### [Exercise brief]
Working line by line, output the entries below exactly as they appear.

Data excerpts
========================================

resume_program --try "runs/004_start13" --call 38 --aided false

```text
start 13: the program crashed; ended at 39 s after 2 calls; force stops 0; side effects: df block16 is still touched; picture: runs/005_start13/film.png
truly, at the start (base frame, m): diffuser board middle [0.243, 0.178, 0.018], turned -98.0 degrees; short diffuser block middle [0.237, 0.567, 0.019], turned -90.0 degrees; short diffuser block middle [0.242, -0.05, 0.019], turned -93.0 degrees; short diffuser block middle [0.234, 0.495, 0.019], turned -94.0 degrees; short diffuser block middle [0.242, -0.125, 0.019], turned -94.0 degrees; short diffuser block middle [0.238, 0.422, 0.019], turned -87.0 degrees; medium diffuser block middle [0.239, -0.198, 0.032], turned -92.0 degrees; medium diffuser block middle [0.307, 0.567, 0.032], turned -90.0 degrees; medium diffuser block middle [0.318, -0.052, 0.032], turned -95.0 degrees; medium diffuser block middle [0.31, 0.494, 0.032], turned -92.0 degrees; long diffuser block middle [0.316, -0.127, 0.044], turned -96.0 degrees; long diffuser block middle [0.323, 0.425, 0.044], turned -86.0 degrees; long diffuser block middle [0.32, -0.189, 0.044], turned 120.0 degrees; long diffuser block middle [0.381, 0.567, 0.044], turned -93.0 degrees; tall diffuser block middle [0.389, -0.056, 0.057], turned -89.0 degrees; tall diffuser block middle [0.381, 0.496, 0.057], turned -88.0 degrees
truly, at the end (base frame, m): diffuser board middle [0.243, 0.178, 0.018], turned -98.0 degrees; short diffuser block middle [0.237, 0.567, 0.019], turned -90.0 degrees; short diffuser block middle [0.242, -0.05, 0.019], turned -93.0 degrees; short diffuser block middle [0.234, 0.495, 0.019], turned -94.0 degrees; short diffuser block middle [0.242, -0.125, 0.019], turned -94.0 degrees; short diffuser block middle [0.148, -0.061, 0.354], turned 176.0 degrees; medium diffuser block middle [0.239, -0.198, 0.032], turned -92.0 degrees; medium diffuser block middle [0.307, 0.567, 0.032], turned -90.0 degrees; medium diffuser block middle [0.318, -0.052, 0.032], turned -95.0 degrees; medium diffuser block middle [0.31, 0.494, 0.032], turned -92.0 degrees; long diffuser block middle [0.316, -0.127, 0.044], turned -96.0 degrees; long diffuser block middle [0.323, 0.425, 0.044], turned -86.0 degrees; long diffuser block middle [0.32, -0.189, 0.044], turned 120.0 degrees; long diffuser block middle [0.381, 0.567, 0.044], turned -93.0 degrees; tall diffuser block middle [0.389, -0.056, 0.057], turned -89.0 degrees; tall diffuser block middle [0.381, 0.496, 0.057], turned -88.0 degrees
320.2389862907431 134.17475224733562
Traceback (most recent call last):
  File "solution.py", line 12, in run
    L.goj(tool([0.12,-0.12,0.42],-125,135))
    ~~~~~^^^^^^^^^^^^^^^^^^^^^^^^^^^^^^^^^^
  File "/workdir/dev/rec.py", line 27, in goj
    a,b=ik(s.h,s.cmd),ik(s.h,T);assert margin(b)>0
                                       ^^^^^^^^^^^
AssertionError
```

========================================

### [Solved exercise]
resume_program --try "runs/004_start13" --call 38 --aided false

```text
start 13: the program crashed; ended at 39 s after 2 calls; force stops 0; side effects: df block16 is still touched; picture: runs/005_start13/film.png
truly, at the start (base frame, m): diffuser board middle [0.243, 0.178, 0.018], turned -98.0 degrees; short diffuser block middle [0.237, 0.567, 0.019], turned -90.0 degrees; short diffuser block middle [0.242, -0.05, 0.019], turned -93.0 degrees; short diffuser block middle [0.234, 0.495, 0.019], turned -94.0 degrees; short diffuser block middle [0.242, -0.125, 0.019], turned -94.0 degrees; short diffuser block middle [0.238, 0.422, 0.019], turned -87.0 degrees; medium diffuser block middle [0.239, -0.198, 0.032], turned -92.0 degrees; medium diffuser block middle [0.307, 0.567, 0.032], turned -90.0 degrees; medium diffuser block middle [0.318, -0.052, 0.032], turned -95.0 degrees; medium diffuser block middle [0.31, 0.494, 0.032], turned -92.0 degrees; long diffuser block middle [0.316, -0.127, 0.044], turned -96.0 degrees; long diffuser block middle [0.323, 0.425, 0.044], turned -86.0 degrees; long diffuser block middle [0.32, -0.189, 0.044], turned 120.0 degrees; long diffuser block middle [0.381, 0.567, 0.044], turned -93.0 degrees; tall diffuser block middle [0.389, -0.056, 0.057], turned -89.0 degrees; tall diffuser block middle [0.381, 0.496, 0.057], turned -88.0 degrees
truly, at the end (base frame, m): diffuser board middle [0.243, 0.178, 0.018], turned -98.0 degrees; short diffuser block middle [0.237, 0.567, 0.019], turned -90.0 degrees; short diffuser block middle [0.242, -0.05, 0.019], turned -93.0 degrees; short diffuser block middle [0.234, 0.495, 0.019], turned -94.0 degrees; short diffuser block middle [0.242, -0.125, 0.019], turned -94.0 degrees; short diffuser block middle [0.148, -0.061, 0.354], turned 176.0 degrees; medium diffuser block middle [0.239, -0.198, 0.032], turned -92.0 degrees; medium diffuser block middle [0.307, 0.567, 0.032], turned -90.0 degrees; medium diffuser block middle [0.318, -0.052, 0.032], turned -95.0 degrees; medium diffuser block middle [0.31, 0.494, 0.032], turned -92.0 degrees; long diffuser block middle [0.316, -0.127, 0.044], turned -96.0 degrees; long diffuser block middle [0.323, 0.425, 0.044], turned -86.0 degrees; long diffuser block middle [0.32, -0.189, 0.044], turned 120.0 degrees; long diffuser block middle [0.381, 0.567, 0.044], turned -93.0 degrees; tall diffuser block middle [0.389, -0.056, 0.057], turned -89.0 degrees; tall diffuser block middle [0.381, 0.496, 0.057], turned -88.0 degrees
320.2389862907431 134.17475224733562
Traceback (most recent call last):
  File "solution.py", line 12, in run
    L.goj(tool([0.12,-0.12,0.42],-125,135))
    ~~~~~^^^^^^^^^^^^^^^^^^^^^^^^^^^^^^^^^^
  File "/workdir/dev/rec.py", line 27, in goj
    a,b=ik(s.h,s.cmd),ik(s.h,T);assert margin(b)>0
                                       ^^^^^^^^^^^
AssertionError
```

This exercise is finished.